Eve caught at the idea, only she did not wait for the Academy to open. She went for a fortnight, accompanied by an old servant of the family, who regarded her mistress's birth as quite a recent event, to Mrs. Sylvester's cottage in Norfolk.

When Mrs. Lightmark came back to town her face was still pale, but her brow wore a serener air, and her eyes had lost their look of apprehension. The woman had arisen triumphant out of the ashes of her childhood, with a heart determined to know the truth, and to face it, however bitter it might prove to be. Meanwhile, she would not judge hastily.

As she drove up Bond Street one day soon after her return to town, the advertisement of Oswyn's exhibition caught her eye. She would probably have remembered a name so uncommon if she had only heard it once, and, as it was, she had heard it several times, and associated with it, moreover, a certain reticence which could not fail to arouse a woman's curiosity.

Later, when Mosenthal's card of invitation for the Private View arrived, she noted the day upon her list of engagements.

On the morning of Oswyn's ordeal, Eve sent a message to her husband, who was engaged with a model in the studio, to notify to him her intention of taking the carriage into town later in the afternoon; to which he had returned a gallant reply, expressing a hope that, if it would not bore her too much, she would pick him up somewhere and drive him home. Where and when could he meet her? The reply, "At Mosenthal's at five o'clock," did not surprise him. He did not happen to have the vaguest idea as to what was the attraction of the day at that particular gallery. It might be Burmese landscapes, or portraits of parrots; it was all one to him. It was extremely decorous in his wife to affect picture-galleries, and Mosenthal's place was conveniently near to his favourite club.

A few minutes before the appointed hour he made his way, from the new and alarmingly revolutionary club-house, where he had been indulging in afternoon tea in company with Felicia Dollond, to the gallery, outside which his horses were already waiting, and, perceiving Oswyn's name on the placards disposed on either side of the entrance, he felt only a momentary hesitation.

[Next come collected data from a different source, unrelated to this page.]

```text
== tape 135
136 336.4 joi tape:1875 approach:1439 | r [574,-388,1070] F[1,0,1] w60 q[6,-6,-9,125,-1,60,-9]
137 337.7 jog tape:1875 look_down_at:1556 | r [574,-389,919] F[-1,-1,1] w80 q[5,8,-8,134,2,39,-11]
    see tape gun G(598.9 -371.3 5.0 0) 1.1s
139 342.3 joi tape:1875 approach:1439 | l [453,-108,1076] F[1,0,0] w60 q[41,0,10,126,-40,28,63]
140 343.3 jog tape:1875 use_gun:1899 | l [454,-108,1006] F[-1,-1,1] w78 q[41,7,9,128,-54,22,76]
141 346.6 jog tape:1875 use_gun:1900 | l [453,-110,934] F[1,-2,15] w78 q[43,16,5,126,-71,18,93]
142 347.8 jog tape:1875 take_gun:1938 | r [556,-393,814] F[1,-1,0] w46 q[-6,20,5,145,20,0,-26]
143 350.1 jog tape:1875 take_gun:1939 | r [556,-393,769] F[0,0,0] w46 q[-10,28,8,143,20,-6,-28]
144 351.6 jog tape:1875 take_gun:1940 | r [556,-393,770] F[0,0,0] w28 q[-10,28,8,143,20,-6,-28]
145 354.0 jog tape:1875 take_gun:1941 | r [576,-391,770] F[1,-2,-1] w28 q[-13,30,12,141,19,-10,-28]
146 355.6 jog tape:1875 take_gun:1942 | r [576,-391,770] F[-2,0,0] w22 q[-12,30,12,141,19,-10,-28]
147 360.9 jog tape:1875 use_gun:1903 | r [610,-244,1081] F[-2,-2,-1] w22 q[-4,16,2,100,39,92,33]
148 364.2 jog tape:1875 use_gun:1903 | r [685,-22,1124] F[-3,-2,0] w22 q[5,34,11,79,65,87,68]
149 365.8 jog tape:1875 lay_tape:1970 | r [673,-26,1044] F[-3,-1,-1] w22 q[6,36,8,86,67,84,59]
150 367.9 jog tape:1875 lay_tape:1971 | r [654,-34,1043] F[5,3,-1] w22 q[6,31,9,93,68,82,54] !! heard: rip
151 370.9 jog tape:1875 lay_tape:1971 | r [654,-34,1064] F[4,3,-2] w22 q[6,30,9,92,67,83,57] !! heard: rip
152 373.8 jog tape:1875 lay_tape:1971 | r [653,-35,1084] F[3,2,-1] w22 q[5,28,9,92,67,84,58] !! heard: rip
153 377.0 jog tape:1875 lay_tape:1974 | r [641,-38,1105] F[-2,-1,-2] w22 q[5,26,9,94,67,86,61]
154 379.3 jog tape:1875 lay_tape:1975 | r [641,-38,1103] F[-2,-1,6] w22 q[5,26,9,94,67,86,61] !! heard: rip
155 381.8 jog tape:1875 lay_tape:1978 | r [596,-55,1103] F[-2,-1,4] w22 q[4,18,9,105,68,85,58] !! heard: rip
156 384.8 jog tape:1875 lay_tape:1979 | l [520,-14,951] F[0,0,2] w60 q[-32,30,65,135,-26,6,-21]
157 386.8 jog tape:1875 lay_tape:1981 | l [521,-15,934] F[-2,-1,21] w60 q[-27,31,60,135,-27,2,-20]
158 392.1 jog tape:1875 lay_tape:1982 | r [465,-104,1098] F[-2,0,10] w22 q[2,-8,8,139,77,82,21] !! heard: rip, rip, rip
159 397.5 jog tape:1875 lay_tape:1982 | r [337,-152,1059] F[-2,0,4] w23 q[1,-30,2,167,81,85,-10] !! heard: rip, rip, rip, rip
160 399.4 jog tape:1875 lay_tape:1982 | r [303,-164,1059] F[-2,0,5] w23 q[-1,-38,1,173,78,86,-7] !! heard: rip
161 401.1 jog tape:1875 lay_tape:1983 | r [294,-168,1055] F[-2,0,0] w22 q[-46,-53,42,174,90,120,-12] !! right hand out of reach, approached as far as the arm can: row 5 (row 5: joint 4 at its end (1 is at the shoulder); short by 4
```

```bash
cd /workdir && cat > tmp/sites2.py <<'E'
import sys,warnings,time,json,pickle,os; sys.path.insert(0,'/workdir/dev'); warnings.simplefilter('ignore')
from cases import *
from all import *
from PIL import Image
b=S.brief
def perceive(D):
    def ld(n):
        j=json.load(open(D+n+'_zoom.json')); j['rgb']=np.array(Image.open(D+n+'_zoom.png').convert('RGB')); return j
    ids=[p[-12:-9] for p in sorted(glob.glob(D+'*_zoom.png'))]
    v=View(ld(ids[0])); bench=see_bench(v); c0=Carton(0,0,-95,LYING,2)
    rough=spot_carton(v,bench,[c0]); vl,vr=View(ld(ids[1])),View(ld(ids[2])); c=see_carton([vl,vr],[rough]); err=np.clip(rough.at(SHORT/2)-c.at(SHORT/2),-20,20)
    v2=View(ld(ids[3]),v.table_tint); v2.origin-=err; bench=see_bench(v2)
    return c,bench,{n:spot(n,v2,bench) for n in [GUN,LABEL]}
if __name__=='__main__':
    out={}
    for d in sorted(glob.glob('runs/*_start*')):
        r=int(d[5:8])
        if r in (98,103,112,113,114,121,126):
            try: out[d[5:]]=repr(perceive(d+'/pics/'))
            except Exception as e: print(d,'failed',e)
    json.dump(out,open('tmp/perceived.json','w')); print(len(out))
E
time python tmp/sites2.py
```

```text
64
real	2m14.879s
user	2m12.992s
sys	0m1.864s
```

Oswyn would probably not be there; and, after all, why should he not inspect the man's pictures?

Before reasons had time to present themselves he had passed into the room, and had been deferentially welcomed and presented with a catalogue by the proprietor in person.

The room was still crowded, and it was oppressively warm, with an atmosphere redolent of woollen and silken fabrics, like a milliner's shop on the day of a sale.

At first he made no effort to join his wife, whom he discerned from afar talking to a pillar of the Church in gaiters and a broad-brimmed hat.